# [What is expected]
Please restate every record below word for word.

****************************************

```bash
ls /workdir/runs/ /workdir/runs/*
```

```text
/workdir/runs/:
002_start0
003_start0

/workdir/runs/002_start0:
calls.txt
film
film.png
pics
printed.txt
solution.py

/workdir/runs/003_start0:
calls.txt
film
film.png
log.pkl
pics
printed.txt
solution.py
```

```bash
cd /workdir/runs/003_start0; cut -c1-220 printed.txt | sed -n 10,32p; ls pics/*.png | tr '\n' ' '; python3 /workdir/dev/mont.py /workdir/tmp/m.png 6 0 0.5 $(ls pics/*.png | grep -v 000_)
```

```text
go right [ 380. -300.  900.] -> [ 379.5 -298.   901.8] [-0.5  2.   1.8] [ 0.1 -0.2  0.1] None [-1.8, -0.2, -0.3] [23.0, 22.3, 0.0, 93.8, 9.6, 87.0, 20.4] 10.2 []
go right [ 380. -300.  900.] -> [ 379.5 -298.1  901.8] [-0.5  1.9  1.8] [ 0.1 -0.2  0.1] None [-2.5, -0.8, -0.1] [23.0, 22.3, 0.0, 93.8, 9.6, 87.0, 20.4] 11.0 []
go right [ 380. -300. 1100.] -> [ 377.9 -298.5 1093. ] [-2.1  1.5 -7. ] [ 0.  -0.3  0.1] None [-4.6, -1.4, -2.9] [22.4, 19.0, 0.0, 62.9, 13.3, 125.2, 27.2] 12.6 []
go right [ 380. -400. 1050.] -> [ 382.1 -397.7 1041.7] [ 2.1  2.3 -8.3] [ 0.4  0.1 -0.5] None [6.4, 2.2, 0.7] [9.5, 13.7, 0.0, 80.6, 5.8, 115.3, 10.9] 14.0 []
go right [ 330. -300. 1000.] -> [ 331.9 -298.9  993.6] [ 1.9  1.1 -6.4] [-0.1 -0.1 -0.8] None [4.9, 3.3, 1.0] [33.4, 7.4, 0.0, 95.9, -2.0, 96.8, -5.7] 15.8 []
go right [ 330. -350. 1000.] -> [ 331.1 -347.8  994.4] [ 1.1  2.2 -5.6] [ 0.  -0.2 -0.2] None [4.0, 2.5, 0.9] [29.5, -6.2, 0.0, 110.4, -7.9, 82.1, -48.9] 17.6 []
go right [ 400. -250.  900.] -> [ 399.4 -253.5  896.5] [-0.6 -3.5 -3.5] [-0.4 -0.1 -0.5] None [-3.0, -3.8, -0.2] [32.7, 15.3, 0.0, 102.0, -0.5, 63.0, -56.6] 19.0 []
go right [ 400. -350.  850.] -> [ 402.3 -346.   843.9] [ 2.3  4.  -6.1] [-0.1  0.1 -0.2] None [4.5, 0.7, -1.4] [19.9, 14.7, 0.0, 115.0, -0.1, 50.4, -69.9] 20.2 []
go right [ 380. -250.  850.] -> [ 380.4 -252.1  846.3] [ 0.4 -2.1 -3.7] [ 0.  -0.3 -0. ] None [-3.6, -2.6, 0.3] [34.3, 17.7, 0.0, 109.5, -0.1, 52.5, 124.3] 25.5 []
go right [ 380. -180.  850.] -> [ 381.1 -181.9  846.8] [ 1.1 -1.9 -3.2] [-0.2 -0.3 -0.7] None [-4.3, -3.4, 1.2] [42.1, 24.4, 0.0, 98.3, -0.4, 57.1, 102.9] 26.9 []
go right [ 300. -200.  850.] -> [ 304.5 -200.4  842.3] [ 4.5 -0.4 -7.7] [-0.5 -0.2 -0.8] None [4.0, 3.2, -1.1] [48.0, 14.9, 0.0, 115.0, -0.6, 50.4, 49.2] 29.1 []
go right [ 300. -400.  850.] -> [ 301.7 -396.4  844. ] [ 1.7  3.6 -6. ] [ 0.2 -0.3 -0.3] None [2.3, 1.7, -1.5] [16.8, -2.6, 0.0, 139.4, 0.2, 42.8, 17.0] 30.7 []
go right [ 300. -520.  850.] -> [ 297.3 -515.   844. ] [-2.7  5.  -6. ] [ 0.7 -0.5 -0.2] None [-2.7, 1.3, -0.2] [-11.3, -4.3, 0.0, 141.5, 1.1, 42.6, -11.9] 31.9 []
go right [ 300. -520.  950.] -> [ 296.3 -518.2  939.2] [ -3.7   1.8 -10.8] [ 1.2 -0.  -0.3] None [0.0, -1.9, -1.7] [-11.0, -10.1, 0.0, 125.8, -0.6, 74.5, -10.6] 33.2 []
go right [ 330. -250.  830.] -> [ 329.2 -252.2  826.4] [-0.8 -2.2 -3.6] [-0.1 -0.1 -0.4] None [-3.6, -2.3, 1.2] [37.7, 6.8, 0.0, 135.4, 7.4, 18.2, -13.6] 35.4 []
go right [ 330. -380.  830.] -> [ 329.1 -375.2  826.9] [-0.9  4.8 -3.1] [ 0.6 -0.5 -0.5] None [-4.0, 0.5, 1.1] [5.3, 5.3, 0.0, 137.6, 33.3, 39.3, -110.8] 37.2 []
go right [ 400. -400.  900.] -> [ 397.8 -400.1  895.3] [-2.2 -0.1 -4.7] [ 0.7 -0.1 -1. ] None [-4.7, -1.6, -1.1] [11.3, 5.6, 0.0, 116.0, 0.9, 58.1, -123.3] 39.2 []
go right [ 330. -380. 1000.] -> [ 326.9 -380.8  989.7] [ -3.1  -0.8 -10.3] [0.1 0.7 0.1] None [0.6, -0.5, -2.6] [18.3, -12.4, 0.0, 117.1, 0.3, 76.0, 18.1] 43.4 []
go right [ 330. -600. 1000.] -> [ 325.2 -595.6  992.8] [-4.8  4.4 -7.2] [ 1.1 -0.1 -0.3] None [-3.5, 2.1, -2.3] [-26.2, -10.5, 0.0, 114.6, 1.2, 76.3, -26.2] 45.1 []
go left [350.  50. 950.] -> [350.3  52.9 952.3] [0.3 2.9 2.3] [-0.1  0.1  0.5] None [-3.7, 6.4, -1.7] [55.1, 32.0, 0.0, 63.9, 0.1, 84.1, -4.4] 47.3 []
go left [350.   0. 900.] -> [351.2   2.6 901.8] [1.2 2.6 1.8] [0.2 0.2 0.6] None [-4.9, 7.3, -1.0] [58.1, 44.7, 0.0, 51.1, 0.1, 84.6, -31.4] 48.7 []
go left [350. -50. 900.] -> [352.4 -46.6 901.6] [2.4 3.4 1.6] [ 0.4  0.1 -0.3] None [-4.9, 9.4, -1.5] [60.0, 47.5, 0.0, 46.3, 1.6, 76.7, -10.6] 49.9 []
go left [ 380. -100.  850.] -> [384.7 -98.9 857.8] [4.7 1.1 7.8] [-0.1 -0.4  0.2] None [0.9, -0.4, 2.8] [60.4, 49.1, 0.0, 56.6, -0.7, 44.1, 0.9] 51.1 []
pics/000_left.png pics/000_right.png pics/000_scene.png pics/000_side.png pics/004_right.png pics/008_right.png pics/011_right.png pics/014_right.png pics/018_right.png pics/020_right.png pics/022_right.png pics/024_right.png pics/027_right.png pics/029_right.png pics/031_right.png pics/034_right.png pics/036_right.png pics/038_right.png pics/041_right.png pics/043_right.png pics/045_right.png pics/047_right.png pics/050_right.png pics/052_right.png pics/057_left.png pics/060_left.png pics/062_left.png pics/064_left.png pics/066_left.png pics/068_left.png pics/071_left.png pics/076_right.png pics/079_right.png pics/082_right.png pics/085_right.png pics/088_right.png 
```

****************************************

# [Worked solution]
```bash
ls /workdir/runs/ /workdir/runs/*
```

```text
/workdir/runs/:
002_start0
003_start0

/workdir/runs/002_start0:
calls.txt
film
film.png
pics
printed.txt
solution.py

/workdir/runs/003_start0:
calls.txt
film
film.png
log.pkl
pics
printed.txt
solution.py
```

```bash
cd /workdir/runs/003_start0; cut -c1-220 printed.txt | sed -n 10,32p; ls pics/*.png | tr '\n' ' '; python3 /workdir/dev/mont.py /workdir/tmp/m.png 6 0 0.5 $(ls pics/*.png | grep -v 000_)
```

```text
go right [ 380. -300.  900.] -> [ 379.5 -298.   901.8] [-0.5  2.   1.8] [ 0.1 -0.2  0.1] None [-1.8, -0.2, -0.3] [23.0, 22.3, 0.0, 93.8, 9.6, 87.0, 20.4] 10.2 []
go right [ 380. -300.  900.] -> [ 379.5 -298.1  901.8] [-0.5  1.9  1.8] [ 0.1 -0.2  0.1] None [-2.5, -0.8, -0.1] [23.0, 22.3, 0.0, 93.8, 9.6, 87.0, 20.4] 11.0 []
go right [ 380. -300. 1100.] -> [ 377.9 -298.5 1093. ] [-2.1  1.5 -7. ] [ 0.  -0.3  0.1] None [-4.6, -1.4, -2.9] [22.4, 19.0, 0.0, 62.9, 13.3, 125.2, 27.2] 12.6 []
go right [ 380. -400. 1050.] -> [ 382.1 -397.7 1041.7] [ 2.1  2.3 -8.3] [ 0.4  0.1 -0.5] None [6.4, 2.2, 0.7] [9.5, 13.7, 0.0, 80.6, 5.8, 115.3, 10.9] 14.0 []
go right [ 330. -300. 1000.] -> [ 331.9 -298.9  993.6] [ 1.9  1.1 -6.4] [-0.1 -0.1 -0.8] None [4.9, 3.3, 1.0] [33.4, 7.4, 0.0, 95.9, -2.0, 96.8, -5.7] 15.8 []
go right [ 330. -350. 1000.] -> [ 331.1 -347.8  994.4] [ 1.1  2.2 -5.6] [ 0.  -0.2 -0.2] None [4.0, 2.5, 0.9] [29.5, -6.2, 0.0, 110.4, -7.9, 82.1, -48.9] 17.6 []
go right [ 400. -250.  900.] -> [ 399.4 -253.5  896.5] [-0.6 -3.5 -3.5] [-0.4 -0.1 -0.5] None [-3.0, -3.8, -0.2] [32.7, 15.3, 0.0, 102.0, -0.5, 63.0, -56.6] 19.0 []
go right [ 400. -350.  850.] -> [ 402.3 -346.   843.9] [ 2.3  4.  -6.1] [-0.1  0.1 -0.2] None [4.5, 0.7, -1.4] [19.9, 14.7, 0.0, 115.0, -0.1, 50.4, -69.9] 20.2 []
go right [ 380. -250.  850.] -> [ 380.4 -252.1  846.3] [ 0.4 -2.1 -3.7] [ 0.  -0.3 -0. ] None [-3.6, -2.6, 0.3] [34.3, 17.7, 0.0, 109.5, -0.1, 52.5, 124.3] 25.5 []
go right [ 380. -180.  850.] -> [ 381.1 -181.9  846.8] [ 1.1 -1.9 -3.2] [-0.2 -0.3 -0.7] None [-4.3, -3.4, 1.2] [42.1, 24.4, 0.0, 98.3, -0.4, 57.1, 102.9] 26.9 []
go right [ 300. -200.  850.] -> [ 304.5 -200.4  842.3] [ 4.5 -0.4 -7.7] [-0.5 -0.2 -0.8] None [4.0, 3.2, -1.1] [48.0, 14.9, 0.0, 115.0, -0.6, 50.4, 49.2] 29.1 []
go right [ 300. -400.  850.] -> [ 301.7 -396.4  844. ] [ 1.7  3.6 -6. ] [ 0.2 -0.3 -0.3] None [2.3, 1.7, -1.5] [16.8, -2.6, 0.0, 139.4, 0.2, 42.8, 17.0] 30.7 []
go right [ 300. -520.  850.] -> [ 297.3 -515.   844. ] [-2.7  5.  -6. ] [ 0.7 -0.5 -0.2] None [-2.7, 1.3, -0.2] [-11.3, -4.3, 0.0, 141.5, 1.1, 42.6, -11.9] 31.9 []
go right [ 300. -520.  950.] -> [ 296.3 -518.2  939.2] [ -3.7   1.8 -10.8] [ 1.2 -0.  -0.3] None [0.0, -1.9, -1.7] [-11.0, -10.1, 0.0, 125.8, -0.6, 74.5, -10.6] 33.2 []
go right [ 330. -250.  830.] -> [ 329.2 -252.2  826.4] [-0.8 -2.2 -3.6] [-0.1 -0.1 -0.4] None [-3.6, -2.3, 1.2] [37.7, 6.8, 0.0, 135.4, 7.4, 18.2, -13.6] 35.4 []
go right [ 330. -380.  830.] -> [ 329.1 -375.2  826.9] [-0.9  4.8 -3.1] [ 0.6 -0.5 -0.5] None [-4.0, 0.5, 1.1] [5.3, 5.3, 0.0, 137.6, 33.3, 39.3, -110.8] 37.2 []
go right [ 400. -400.  900.] -> [ 397.8 -400.1  895.3] [-2.2 -0.1 -4.7] [ 0.7 -0.1 -1. ] None [-4.7, -1.6, -1.1] [11.3, 5.6, 0.0, 116.0, 0.9, 58.1, -123.3] 39.2 []
go right [ 330. -380. 1000.] -> [ 326.9 -380.8  989.7] [ -3.1  -0.8 -10.3] [0.1 0.7 0.1] None [0.6, -0.5, -2.6] [18.3, -12.4, 0.0, 117.1, 0.3, 76.0, 18.1] 43.4 []
go right [ 330. -600. 1000.] -> [ 325.2 -595.6  992.8] [-4.8  4.4 -7.2] [ 1.1 -0.1 -0.3] None [-3.5, 2.1, -2.3] [-26.2, -10.5, 0.0, 114.6, 1.2, 76.3, -26.2] 45.1 []
go left [350.  50. 950.] -> [350.3  52.9 952.3] [0.3 2.9 2.3] [-0.1  0.1  0.5] None [-3.7, 6.4, -1.7] [55.1, 32.0, 0.0, 63.9, 0.1, 84.1, -4.4] 47.3 []
go left [350.   0. 900.] -> [351.2   2.6 901.8] [1.2 2.6 1.8] [0.2 0.2 0.6] None [-4.9, 7.3, -1.0] [58.1, 44.7, 0.0, 51.1, 0.1, 84.6, -31.4] 48.7 []
go left [350. -50. 900.] -> [352.4 -46.6 901.6] [2.4 3.4 1.6] [ 0.4  0.1 -0.3] None [-4.9, 9.4, -1.5] [60.0, 47.5, 0.0, 46.3, 1.6, 76.7, -10.6] 49.9 []
go left [ 380. -100.  850.] -> [384.7 -98.9 857.8] [4.7 1.1 7.8] [-0.1 -0.4  0.2] None [0.9, -0.4, 2.8] [60.4, 49.1, 0.0, 56.6, -0.7, 44.1, 0.9] 51.1 []
pics/000_left.png pics/000_right.png pics/000_scene.png pics/000_side.png pics/004_right.png pics/008_right.png pics/011_right.png pics/014_right.png pics/018_right.png pics/020_right.png pics/022_right.png pics/024_right.png pics/027_right.png pics/029_right.png pics/031_right.png pics/034_right.png pics/036_right.png pics/038_right.png pics/041_right.png pics/043_right.png pics/045_right.png pics/047_right.png pics/050_right.png pics/052_right.png pics/057_left.png pics/060_left.png pics/062_left.png pics/064_left.png pics/066_left.png pics/068_left.png pics/071_left.png pics/076_right.png pics/079_right.png pics/082_right.png pics/085_right.png pics/088_right.png 
```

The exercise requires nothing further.